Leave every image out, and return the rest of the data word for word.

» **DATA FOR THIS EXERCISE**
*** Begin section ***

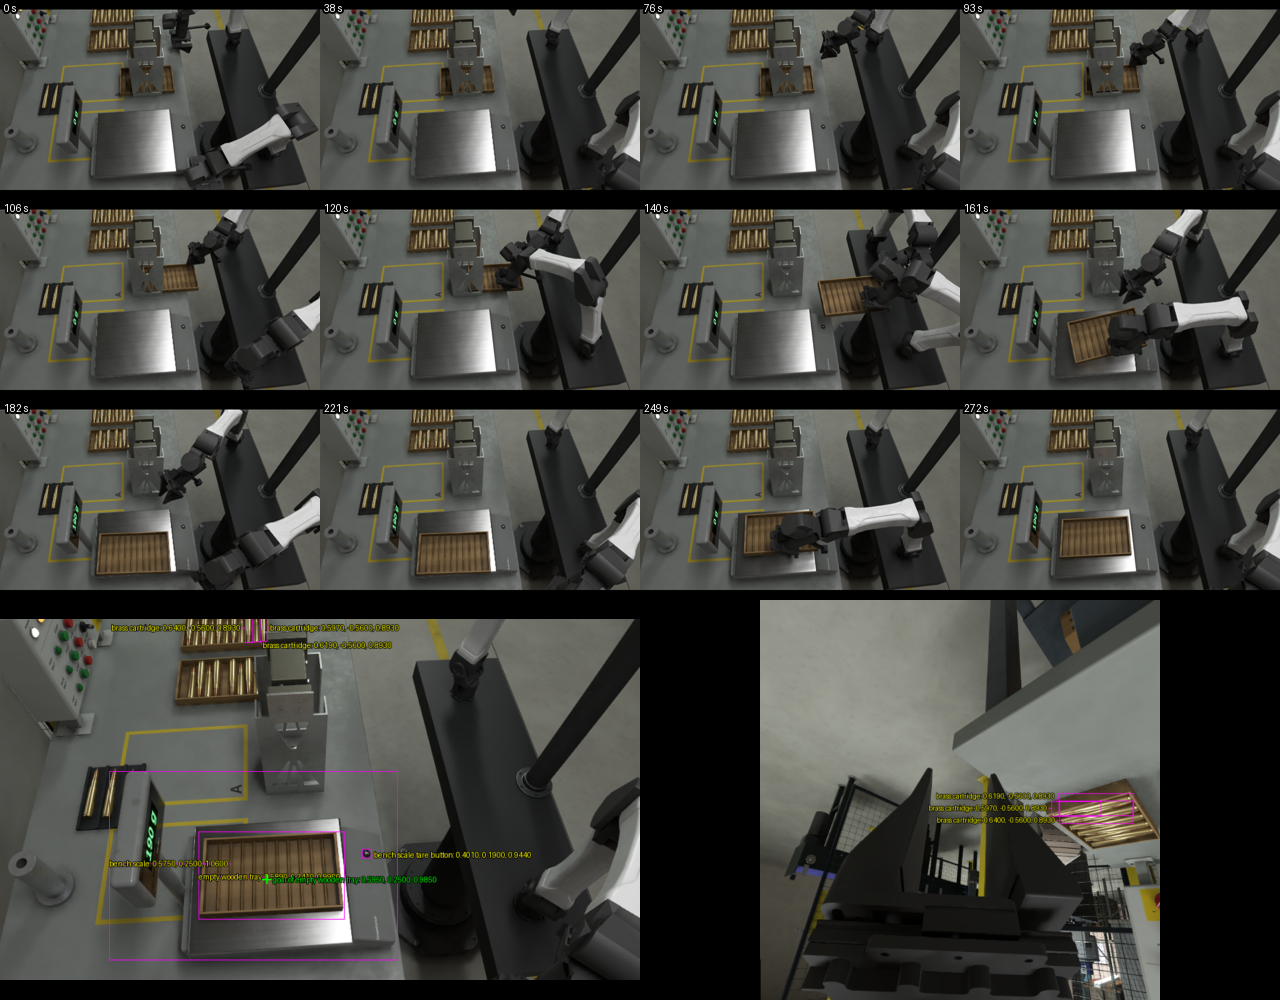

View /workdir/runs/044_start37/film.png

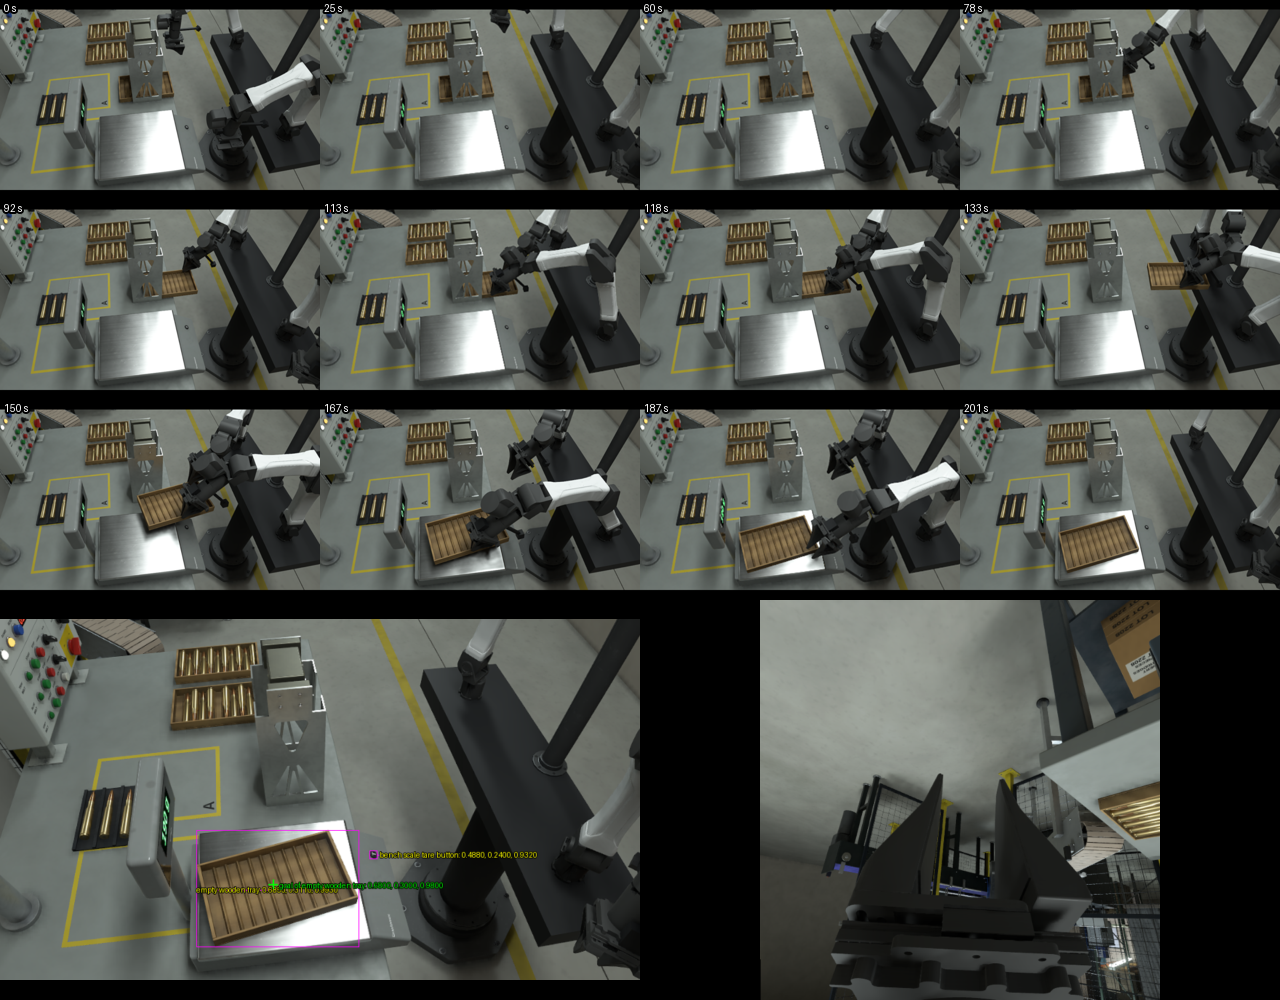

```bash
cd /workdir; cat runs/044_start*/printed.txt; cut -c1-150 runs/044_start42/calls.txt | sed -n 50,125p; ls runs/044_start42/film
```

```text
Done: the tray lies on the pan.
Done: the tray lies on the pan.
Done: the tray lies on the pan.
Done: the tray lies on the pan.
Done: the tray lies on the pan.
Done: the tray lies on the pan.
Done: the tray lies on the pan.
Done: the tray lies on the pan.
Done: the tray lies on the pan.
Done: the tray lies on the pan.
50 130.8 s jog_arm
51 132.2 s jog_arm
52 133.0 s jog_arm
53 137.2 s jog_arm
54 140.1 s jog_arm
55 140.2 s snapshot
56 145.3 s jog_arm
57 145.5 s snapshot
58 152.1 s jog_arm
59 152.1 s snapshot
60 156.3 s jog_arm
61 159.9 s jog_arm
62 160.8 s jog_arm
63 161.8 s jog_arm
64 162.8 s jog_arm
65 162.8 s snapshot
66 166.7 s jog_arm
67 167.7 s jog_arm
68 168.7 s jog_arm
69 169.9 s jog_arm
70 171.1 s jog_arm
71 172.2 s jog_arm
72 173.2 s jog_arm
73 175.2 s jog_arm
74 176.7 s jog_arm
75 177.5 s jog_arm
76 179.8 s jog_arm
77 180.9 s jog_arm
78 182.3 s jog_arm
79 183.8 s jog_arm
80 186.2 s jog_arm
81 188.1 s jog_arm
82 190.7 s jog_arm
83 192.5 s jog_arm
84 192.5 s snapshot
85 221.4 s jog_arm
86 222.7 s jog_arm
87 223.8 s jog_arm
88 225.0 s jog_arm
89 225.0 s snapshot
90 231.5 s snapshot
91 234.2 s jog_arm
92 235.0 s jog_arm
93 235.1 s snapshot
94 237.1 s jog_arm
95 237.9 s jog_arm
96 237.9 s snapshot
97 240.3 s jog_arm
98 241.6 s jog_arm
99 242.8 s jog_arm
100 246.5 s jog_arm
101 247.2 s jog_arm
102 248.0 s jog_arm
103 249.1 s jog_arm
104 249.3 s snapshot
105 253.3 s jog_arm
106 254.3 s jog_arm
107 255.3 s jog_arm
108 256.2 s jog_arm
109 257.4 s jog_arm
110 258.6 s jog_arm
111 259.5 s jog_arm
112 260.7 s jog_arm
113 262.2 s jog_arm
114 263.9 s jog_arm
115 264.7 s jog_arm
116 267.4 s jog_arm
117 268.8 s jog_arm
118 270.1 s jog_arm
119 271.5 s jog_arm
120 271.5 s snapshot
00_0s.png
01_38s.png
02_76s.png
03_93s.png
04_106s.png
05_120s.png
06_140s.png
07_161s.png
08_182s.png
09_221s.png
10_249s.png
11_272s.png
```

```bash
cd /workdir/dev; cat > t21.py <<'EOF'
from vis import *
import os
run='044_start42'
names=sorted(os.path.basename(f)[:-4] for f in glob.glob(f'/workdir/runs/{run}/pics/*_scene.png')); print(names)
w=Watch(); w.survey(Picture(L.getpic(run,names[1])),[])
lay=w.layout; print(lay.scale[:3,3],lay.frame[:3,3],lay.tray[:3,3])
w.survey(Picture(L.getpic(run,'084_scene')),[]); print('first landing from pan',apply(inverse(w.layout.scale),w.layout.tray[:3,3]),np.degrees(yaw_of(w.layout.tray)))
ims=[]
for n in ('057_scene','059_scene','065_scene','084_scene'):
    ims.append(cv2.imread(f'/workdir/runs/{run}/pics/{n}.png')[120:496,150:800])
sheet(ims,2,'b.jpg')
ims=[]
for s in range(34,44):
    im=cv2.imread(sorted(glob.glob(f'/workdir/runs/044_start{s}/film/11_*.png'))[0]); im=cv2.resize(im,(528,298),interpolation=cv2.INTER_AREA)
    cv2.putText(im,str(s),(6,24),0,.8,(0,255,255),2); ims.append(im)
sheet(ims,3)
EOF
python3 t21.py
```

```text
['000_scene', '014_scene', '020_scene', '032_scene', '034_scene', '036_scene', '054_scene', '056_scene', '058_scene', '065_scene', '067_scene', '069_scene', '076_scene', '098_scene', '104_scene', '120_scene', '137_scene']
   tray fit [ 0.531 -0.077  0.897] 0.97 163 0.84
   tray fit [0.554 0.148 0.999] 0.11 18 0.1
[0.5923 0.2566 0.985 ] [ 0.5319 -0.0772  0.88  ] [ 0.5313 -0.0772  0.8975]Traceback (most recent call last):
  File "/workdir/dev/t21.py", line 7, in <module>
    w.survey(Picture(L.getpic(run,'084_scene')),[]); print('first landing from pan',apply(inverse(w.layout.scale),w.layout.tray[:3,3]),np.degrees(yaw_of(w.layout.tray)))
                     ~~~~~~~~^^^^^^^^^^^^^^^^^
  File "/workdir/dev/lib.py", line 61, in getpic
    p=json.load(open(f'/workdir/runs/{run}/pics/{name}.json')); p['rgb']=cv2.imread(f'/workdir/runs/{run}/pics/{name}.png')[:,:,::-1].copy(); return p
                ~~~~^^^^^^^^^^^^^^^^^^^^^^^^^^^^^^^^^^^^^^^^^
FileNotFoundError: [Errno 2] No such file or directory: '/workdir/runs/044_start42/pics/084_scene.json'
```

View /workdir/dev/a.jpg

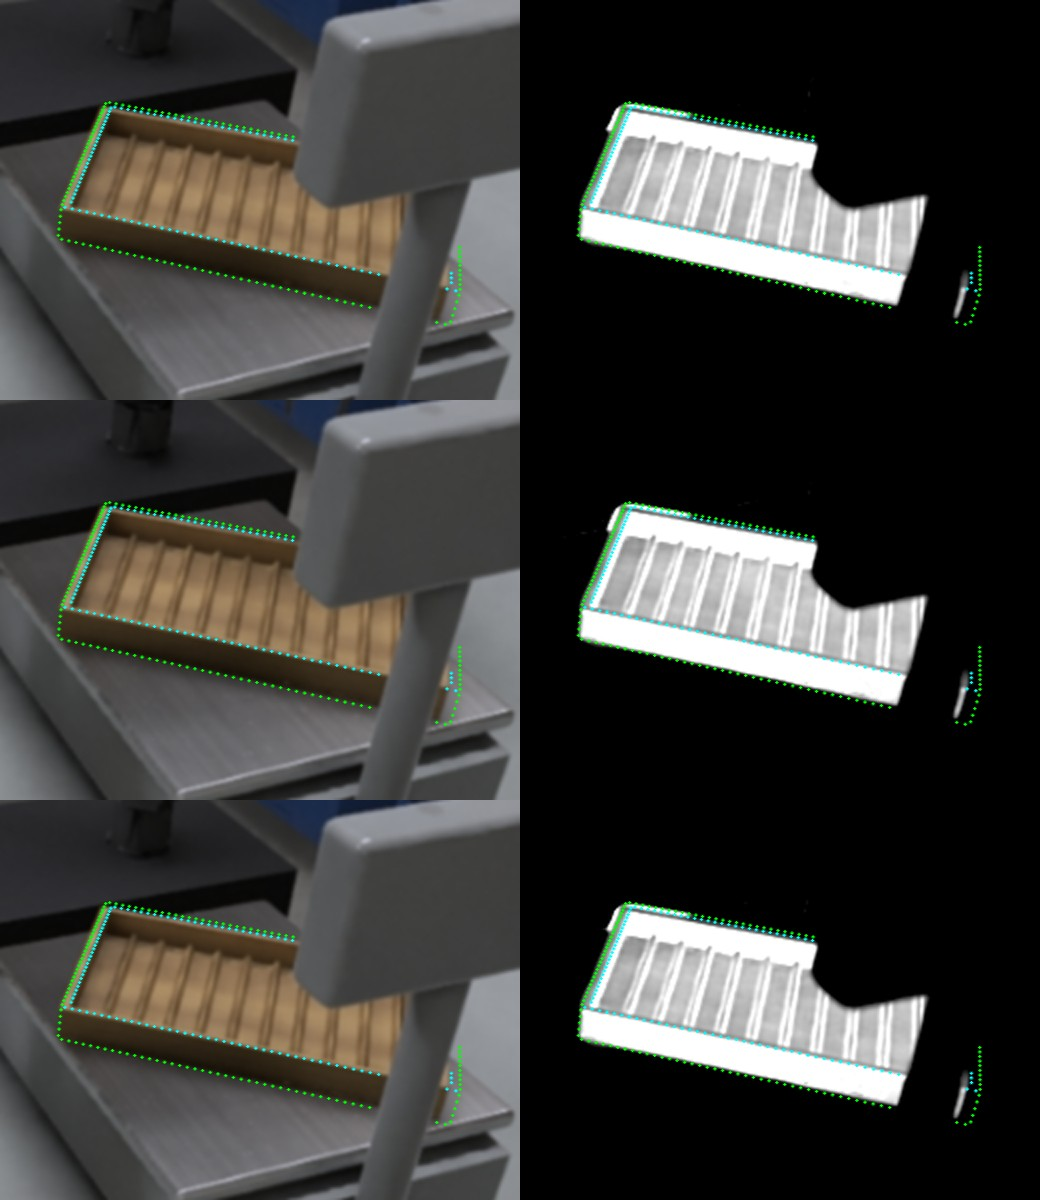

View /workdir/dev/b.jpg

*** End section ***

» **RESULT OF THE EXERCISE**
View /workdir/runs/044_start37/film.png


```bash
cd /workdir; cat runs/044_start*/printed.txt; cut -c1-150 runs/044_start42/calls.txt | sed -n 50,125p; ls runs/044_start42/film
```

```text
Done: the tray lies on the pan.
Done: the tray lies on the pan.
Done: the tray lies on the pan.
Done: the tray lies on the pan.
Done: the tray lies on the pan.
Done: the tray lies on the pan.
Done: the tray lies on the pan.
Done: the tray lies on the pan.
Done: the tray lies on the pan.
Done: the tray lies on the pan.
50 130.8 s jog_arm
51 132.2 s jog_arm
52 133.0 s jog_arm
53 137.2 s jog_arm
54 140.1 s jog_arm
55 140.2 s snapshot
56 145.3 s jog_arm
57 145.5 s snapshot
58 152.1 s jog_arm
59 152.1 s snapshot
60 156.3 s jog_arm
61 159.9 s jog_arm
62 160.8 s jog_arm
63 161.8 s jog_arm
64 162.8 s jog_arm
65 162.8 s snapshot
66 166.7 s jog_arm
67 167.7 s jog_arm
68 168.7 s jog_arm
69 169.9 s jog_arm
70 171.1 s jog_arm
71 172.2 s jog_arm
72 173.2 s jog_arm
73 175.2 s jog_arm
74 176.7 s jog_arm
75 177.5 s jog_arm
76 179.8 s jog_arm
77 180.9 s jog_arm
78 182.3 s jog_arm
79 183.8 s jog_arm
80 186.2 s jog_arm
81 188.1 s jog_arm
82 190.7 s jog_arm
83 192.5 s jog_arm
84 192.5 s snapshot
85 221.4 s jog_arm
86 222.7 s jog_arm
87 223.8 s jog_arm
88 225.0 s jog_arm
89 225.0 s snapshot
90 231.5 s snapshot
91 234.2 s jog_arm
92 235.0 s jog_arm
93 235.1 s snapshot
94 237.1 s jog_arm
95 237.9 s jog_arm
96 237.9 s snapshot
97 240.3 s jog_arm
98 241.6 s jog_arm
99 242.8 s jog_arm
100 246.5 s jog_arm
101 247.2 s jog_arm
102 248.0 s jog_arm
103 249.1 s jog_arm
104 249.3 s snapshot
105 253.3 s jog_arm
106 254.3 s jog_arm
107 255.3 s jog_arm
108 256.2 s jog_arm
109 257.4 s jog_arm
110 258.6 s jog_arm
111 259.5 s jog_arm
112 260.7 s jog_arm
113 262.2 s jog_arm
114 263.9 s jog_arm
115 264.7 s jog_arm
116 267.4 s jog_arm
117 268.8 s jog_arm
118 270.1 s jog_arm
119 271.5 s jog_arm
120 271.5 s snapshot
00_0s.png
01_38s.png
02_76s.png
03_93s.png
04_106s.png
05_120s.png
06_140s.png
07_161s.png
08_182s.png
09_221s.png
10_249s.png
11_272s.png
```

```bash
cd /workdir/dev; cat > t21.py <<'EOF'
from vis import *
import os
run='044_start42'
names=sorted(os.path.basename(f)[:-4] for f in glob.glob(f'/workdir/runs/{run}/pics/*_scene.png')); print(names)
w=Watch(); w.survey(Picture(L.getpic(run,names[1])),[])
lay=w.layout; print(lay.scale[:3,3],lay.frame[:3,3],lay.tray[:3,3])
w.survey(Picture(L.getpic(run,'084_scene')),[]); print('first landing from pan',apply(inverse(w.layout.scale),w.layout.tray[:3,3]),np.degrees(yaw_of(w.layout.tray)))
ims=[]
for n in ('057_scene','059_scene','065_scene','084_scene'):
    ims.append(cv2.imread(f'/workdir/runs/{run}/pics/{n}.png')[120:496,150:800])
sheet(ims,2,'b.jpg')
ims=[]
for s in range(34,44):
    im=cv2.imread(sorted(glob.glob(f'/workdir/runs/044_start{s}/film/11_*.png'))[0]); im=cv2.resize(im,(528,298),interpolation=cv2.INTER_AREA)
    cv2.putText(im,str(s),(6,24),0,.8,(0,255,255),2); ims.append(im)
sheet(ims,3)
EOF
python3 t21.py
```

```text
['000_scene', '014_scene', '020_scene', '032_scene', '034_scene', '036_scene', '054_scene', '056_scene', '058_scene', '065_scene', '067_scene', '069_scene', '076_scene', '098_scene', '104_scene', '120_scene', '137_scene']
   tray fit [ 0.531 -0.077  0.897] 0.97 163 0.84
   tray fit [0.554 0.148 0.999] 0.11 18 0.1
[0.5923 0.2566 0.985 ] [ 0.5319 -0.0772  0.88  ] [ 0.5313 -0.0772  0.8975]Traceback (most recent call last):
  File "/workdir/dev/t21.py", line 7, in <module>
    w.survey(Picture(L.getpic(run,'084_scene')),[]); print('first landing from pan',apply(inverse(w.layout.scale),w.layout.tray[:3,3]),np.degrees(yaw_of(w.layout.tray)))
                     ~~~~~~~~^^^^^^^^^^^^^^^^^
  File "/workdir/dev/lib.py", line 61, in getpic
    p=json.load(open(f'/workdir/runs/{run}/pics/{name}.json')); p['rgb']=cv2.imread(f'/workdir/runs/{run}/pics/{name}.png')[:,:,::-1].copy(); return p
                ~~~~^^^^^^^^^^^^^^^^^^^^^^^^^^^^^^^^^^^^^^^^^
FileNotFoundError: [Errno 2] No such file or directory: '/workdir/runs/044_start42/pics/084_scene.json'
```

View /workdir/dev/a.jpg


View /workdir/dev/b.jpg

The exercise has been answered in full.